The preparation for the event at Beqa Lagoon Resort began in the morning with building a huge bonfire. By the time we arrived late in the afternoon, the fire had died down to a small flame and the coals were being prepared for the final event. During the preparation there was periodic chanting amongst the fire-walkers. Once the coals were ready, each member dressed in warrior garb, made their way across the hot stones, one at a time, pausing briefly in the middle for effect. Though the event has clearly switched from a spiritual practice to a commercial one, it was still a unique representation of a different culture.
There is an opportunity provided by the resort to meet the actual chief of a nearby village, unfortunately we missed the scheduled event due to our shark dive. We did take a guided walk to the village and were shown the chiefs house. There we met his son you who officially welcomed us to the village and apologized for his father’s absence. It is customary to bring a gift when you visit the chief, so we brought… what else… Kava!

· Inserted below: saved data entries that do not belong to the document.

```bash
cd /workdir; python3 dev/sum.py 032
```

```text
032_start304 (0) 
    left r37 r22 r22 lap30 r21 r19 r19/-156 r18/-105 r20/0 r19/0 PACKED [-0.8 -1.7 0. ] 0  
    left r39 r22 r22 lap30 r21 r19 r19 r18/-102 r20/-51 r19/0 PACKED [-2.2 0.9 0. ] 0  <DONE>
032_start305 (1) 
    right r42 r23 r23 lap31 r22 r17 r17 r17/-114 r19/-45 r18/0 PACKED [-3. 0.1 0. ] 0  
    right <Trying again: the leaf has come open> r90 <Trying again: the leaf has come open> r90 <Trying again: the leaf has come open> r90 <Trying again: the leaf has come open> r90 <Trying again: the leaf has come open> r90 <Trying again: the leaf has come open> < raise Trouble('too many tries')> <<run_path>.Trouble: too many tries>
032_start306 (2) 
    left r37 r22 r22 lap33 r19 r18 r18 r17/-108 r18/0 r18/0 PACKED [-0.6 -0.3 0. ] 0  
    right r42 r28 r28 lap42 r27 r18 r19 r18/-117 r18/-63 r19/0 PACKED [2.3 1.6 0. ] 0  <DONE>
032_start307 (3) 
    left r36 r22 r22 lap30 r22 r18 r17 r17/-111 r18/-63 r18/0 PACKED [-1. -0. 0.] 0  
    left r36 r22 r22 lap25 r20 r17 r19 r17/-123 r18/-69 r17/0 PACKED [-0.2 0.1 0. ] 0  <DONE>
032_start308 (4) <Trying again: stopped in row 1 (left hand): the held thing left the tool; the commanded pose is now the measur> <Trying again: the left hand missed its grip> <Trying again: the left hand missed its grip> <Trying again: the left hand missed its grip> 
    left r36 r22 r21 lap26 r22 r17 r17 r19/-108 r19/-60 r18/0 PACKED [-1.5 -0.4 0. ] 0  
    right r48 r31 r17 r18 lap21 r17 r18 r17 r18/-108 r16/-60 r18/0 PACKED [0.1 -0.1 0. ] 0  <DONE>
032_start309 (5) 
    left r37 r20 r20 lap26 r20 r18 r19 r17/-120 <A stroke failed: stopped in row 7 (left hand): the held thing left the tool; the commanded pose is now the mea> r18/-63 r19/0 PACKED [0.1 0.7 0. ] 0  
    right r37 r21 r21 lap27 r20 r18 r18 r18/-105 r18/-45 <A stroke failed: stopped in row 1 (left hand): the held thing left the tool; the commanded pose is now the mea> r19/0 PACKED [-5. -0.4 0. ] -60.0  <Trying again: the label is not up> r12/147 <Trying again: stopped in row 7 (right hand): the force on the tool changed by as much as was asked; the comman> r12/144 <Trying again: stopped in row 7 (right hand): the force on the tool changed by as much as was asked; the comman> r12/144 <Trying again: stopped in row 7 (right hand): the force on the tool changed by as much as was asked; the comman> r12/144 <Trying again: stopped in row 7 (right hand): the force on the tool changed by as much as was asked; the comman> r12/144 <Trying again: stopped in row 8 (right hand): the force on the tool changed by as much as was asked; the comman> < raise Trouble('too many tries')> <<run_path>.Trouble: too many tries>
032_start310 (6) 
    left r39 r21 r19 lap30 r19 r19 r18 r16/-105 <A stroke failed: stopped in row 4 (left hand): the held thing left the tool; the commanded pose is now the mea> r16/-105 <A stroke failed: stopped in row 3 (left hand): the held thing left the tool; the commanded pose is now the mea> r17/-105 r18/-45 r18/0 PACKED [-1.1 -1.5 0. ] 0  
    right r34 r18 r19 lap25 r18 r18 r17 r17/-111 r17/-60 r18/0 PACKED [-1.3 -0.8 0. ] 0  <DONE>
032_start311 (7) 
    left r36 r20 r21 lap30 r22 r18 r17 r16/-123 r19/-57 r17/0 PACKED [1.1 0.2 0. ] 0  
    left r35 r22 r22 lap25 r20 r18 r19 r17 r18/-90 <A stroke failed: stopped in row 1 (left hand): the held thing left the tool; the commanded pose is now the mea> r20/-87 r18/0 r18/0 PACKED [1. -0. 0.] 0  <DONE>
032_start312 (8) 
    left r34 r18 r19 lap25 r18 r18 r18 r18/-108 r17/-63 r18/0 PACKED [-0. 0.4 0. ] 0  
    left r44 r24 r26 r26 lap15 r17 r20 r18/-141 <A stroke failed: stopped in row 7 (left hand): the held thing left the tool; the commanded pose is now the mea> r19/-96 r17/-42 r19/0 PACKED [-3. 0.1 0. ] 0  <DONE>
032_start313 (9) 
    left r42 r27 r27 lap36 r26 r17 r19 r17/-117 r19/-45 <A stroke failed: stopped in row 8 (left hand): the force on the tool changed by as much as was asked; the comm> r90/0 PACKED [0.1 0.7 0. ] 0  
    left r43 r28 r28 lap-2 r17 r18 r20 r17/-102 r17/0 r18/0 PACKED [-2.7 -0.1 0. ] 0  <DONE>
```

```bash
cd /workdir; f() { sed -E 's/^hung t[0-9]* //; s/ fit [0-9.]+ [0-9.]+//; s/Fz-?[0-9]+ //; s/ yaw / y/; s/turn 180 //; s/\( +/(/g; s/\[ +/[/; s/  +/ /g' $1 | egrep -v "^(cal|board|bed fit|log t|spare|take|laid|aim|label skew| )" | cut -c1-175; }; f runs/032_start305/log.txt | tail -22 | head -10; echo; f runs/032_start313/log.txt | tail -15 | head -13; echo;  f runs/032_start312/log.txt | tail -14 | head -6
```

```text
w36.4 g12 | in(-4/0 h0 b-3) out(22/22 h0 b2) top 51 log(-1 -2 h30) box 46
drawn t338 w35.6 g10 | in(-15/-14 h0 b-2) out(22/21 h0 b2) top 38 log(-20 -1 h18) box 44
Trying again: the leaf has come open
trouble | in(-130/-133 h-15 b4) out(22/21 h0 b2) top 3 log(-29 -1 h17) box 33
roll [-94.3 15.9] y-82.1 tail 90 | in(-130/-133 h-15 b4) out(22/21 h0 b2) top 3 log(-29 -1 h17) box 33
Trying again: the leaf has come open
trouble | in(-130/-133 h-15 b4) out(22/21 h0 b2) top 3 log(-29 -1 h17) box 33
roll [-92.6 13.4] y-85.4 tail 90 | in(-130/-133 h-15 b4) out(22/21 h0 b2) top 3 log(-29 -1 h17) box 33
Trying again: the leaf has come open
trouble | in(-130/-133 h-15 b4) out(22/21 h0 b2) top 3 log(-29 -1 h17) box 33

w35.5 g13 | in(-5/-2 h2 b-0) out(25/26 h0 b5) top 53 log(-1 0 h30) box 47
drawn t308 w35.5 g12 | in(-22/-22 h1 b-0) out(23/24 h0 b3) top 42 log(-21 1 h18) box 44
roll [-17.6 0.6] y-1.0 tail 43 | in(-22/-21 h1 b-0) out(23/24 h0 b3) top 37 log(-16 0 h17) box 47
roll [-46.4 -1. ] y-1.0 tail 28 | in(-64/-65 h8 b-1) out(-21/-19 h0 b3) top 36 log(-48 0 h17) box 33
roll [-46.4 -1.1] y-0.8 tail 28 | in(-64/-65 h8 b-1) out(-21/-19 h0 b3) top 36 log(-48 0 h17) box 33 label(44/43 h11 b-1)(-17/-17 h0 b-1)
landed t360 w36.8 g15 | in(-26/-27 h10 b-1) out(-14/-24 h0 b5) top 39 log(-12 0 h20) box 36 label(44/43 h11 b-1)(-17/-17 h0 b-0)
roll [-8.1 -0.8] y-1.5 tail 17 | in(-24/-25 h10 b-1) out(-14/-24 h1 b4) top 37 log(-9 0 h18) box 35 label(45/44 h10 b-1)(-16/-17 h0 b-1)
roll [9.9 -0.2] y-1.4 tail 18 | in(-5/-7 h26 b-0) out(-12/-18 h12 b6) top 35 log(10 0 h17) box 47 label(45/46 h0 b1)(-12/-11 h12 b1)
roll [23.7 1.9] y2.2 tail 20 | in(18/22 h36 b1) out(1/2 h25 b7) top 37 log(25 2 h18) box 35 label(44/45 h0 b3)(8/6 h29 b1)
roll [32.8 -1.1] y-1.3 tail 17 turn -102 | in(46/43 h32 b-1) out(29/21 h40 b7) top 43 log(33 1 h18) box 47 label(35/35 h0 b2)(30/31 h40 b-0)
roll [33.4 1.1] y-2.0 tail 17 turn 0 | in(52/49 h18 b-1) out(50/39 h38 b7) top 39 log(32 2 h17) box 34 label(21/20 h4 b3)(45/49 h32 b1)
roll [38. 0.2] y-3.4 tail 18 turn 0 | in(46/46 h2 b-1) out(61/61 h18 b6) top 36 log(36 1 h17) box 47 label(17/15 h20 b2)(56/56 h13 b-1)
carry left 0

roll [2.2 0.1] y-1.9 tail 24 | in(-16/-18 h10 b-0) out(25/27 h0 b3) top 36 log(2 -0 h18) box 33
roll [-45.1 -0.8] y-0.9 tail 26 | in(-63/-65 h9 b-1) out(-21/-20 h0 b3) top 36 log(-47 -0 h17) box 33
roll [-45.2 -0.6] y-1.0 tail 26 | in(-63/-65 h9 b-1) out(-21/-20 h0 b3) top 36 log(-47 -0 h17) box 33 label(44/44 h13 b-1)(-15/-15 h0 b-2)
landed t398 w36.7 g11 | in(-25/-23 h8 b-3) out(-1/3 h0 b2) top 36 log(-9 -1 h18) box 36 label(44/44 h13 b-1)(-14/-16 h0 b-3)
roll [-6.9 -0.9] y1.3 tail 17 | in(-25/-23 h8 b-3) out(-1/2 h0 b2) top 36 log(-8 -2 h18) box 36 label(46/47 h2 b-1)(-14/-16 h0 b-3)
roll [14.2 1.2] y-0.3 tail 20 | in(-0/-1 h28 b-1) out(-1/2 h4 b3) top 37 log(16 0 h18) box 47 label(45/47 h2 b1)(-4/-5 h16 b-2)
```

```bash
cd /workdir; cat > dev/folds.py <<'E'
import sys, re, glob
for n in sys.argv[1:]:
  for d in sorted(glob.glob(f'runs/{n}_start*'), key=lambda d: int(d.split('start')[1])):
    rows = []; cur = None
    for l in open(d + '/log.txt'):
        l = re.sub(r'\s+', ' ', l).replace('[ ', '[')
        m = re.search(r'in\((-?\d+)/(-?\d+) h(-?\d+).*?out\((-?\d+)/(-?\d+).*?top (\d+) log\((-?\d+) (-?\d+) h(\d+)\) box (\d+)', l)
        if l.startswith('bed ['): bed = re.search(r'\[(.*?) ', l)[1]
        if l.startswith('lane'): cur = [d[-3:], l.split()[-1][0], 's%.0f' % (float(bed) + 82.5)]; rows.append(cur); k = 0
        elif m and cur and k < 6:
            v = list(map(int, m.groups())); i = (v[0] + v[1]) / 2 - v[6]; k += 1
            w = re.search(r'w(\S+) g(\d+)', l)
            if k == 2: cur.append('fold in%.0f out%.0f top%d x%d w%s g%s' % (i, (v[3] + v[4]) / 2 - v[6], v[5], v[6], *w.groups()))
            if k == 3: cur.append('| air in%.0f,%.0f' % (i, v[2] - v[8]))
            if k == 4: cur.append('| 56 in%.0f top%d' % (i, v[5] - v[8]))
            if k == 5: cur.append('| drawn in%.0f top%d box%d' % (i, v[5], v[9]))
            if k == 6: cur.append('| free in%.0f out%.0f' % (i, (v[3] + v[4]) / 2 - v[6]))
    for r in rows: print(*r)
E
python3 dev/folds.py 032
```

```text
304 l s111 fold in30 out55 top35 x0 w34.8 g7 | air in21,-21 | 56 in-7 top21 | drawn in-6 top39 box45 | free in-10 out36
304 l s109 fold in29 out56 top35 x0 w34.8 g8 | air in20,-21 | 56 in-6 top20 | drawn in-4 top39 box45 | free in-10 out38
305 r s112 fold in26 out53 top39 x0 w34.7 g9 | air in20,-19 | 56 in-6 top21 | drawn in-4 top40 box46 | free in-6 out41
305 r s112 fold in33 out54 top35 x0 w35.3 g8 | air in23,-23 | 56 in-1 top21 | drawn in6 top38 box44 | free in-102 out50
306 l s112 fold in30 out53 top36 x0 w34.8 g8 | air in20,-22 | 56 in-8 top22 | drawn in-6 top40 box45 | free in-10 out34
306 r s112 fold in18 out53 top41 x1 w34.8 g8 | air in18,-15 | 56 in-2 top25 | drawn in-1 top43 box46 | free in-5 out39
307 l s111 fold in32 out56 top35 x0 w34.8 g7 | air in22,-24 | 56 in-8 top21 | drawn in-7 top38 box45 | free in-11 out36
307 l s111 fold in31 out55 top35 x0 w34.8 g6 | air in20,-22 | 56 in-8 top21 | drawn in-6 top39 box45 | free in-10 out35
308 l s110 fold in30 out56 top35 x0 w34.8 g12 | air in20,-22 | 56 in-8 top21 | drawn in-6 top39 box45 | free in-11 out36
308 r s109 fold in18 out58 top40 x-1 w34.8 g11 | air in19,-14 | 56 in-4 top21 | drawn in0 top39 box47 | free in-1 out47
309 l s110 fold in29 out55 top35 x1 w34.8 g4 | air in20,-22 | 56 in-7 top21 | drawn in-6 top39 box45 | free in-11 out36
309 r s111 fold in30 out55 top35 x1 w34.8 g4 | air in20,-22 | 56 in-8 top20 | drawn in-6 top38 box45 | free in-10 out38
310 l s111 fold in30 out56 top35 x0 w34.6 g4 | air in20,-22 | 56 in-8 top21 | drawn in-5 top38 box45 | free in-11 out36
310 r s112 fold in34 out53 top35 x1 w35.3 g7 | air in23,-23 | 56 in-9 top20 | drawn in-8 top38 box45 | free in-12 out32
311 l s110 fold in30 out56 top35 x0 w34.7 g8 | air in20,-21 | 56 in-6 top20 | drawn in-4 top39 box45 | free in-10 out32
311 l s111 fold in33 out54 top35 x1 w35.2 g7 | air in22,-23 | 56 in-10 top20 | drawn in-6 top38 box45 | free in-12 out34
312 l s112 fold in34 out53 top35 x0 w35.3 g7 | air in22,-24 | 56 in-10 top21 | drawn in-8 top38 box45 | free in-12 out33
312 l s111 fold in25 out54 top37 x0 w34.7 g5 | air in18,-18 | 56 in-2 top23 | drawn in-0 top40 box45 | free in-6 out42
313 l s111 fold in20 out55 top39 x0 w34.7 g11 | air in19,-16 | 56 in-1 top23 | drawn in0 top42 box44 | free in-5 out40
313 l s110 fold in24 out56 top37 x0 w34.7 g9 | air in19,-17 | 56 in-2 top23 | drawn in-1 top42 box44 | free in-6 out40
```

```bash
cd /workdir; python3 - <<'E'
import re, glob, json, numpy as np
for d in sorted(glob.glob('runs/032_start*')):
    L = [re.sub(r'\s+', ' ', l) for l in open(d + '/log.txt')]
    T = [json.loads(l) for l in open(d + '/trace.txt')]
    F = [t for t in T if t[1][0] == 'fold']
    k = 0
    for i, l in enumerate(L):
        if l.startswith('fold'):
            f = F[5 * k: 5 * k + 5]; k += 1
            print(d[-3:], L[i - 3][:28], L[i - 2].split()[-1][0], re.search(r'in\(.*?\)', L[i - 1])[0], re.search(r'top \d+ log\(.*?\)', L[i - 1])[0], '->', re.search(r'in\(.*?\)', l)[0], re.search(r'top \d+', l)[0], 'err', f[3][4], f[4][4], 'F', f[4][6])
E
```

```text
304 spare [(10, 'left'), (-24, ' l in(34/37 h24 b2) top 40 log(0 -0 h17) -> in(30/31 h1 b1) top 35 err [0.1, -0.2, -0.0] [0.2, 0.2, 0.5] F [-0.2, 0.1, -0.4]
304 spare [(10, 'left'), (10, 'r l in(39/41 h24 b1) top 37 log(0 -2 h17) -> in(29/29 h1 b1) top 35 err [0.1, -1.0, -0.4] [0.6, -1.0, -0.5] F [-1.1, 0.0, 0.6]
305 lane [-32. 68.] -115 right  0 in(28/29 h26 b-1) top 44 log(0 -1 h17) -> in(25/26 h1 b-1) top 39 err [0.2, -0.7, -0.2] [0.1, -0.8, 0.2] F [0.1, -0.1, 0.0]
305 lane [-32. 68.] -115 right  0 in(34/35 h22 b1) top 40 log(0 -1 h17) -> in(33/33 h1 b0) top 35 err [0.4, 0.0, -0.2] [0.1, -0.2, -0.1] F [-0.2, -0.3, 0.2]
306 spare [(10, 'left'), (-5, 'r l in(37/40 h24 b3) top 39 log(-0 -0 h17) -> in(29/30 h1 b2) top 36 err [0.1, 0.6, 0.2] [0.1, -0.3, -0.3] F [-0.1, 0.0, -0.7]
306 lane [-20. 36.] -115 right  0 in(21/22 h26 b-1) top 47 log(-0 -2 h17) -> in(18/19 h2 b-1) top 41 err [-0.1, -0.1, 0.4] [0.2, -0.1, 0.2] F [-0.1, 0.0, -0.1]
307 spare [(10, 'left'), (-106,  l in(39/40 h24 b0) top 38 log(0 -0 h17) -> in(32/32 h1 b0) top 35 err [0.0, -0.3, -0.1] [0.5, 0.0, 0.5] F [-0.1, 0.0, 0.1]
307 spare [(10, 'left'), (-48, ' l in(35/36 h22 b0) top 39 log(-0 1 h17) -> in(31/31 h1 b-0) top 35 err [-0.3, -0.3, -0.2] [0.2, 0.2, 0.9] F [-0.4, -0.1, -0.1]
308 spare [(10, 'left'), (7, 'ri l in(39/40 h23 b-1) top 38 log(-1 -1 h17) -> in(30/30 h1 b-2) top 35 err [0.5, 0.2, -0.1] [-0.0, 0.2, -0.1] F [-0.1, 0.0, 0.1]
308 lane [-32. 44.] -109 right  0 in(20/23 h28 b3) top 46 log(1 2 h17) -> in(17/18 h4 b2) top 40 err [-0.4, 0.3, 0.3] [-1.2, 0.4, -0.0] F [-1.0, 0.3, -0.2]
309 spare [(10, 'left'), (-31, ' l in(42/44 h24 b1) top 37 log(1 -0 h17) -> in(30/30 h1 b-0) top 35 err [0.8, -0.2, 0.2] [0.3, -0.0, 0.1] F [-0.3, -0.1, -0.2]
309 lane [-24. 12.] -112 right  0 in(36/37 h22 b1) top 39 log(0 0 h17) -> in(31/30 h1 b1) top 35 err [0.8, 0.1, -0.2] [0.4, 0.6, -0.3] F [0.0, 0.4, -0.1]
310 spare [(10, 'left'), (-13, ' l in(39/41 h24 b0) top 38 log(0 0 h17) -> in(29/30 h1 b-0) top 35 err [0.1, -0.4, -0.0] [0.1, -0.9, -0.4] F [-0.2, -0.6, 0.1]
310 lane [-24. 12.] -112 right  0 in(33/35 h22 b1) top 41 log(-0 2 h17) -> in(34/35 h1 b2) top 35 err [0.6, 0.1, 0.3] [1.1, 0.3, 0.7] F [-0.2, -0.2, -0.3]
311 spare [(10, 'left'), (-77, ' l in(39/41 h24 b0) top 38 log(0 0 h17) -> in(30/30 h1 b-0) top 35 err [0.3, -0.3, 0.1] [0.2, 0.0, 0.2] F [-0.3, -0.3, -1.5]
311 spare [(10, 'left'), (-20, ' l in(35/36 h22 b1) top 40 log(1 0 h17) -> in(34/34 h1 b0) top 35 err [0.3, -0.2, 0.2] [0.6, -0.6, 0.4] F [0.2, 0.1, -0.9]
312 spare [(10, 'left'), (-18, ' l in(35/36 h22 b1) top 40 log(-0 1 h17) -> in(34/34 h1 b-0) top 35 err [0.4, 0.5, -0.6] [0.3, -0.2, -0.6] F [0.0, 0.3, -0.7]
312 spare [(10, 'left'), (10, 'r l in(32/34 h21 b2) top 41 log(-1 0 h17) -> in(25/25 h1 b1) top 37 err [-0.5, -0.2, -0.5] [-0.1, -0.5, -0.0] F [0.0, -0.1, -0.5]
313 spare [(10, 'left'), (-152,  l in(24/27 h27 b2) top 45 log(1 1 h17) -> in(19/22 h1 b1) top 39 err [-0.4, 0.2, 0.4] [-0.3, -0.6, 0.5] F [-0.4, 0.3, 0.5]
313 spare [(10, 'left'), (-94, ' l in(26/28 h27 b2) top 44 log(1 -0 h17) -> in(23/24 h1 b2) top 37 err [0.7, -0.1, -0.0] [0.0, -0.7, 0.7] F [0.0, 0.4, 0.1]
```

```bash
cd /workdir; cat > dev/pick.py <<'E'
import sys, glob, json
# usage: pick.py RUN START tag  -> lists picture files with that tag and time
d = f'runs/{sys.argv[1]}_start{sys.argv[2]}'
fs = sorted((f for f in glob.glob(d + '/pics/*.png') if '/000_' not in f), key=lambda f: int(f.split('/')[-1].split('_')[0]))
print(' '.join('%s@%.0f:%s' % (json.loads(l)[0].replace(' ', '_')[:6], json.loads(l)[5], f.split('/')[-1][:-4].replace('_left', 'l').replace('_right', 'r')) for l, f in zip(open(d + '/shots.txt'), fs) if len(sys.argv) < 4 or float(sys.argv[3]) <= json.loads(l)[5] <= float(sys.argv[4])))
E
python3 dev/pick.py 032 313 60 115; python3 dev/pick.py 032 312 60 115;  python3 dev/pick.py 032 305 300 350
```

It turns out that we actually did meet the chief on the path to the village but just didn’t know it. He was just a guy carrying a machete, walking with his wife who was also carrying a machete. Who knew!
Last but surely not least, the resort has a spa on the property where I was treated to the best massage I have had in a long time. It was 70 minutes of pure bliss! The treatment I received was “The Signature Massage,” and is a combination of Lomi Lomi and deep tissue techniques. Oooh la la, no tired diving muscles after that!
On our departure we were again serenaded by the resort staff who gave us Hibiscus flowers that we were to cast into the sea as we floated away indicating that we would return one day.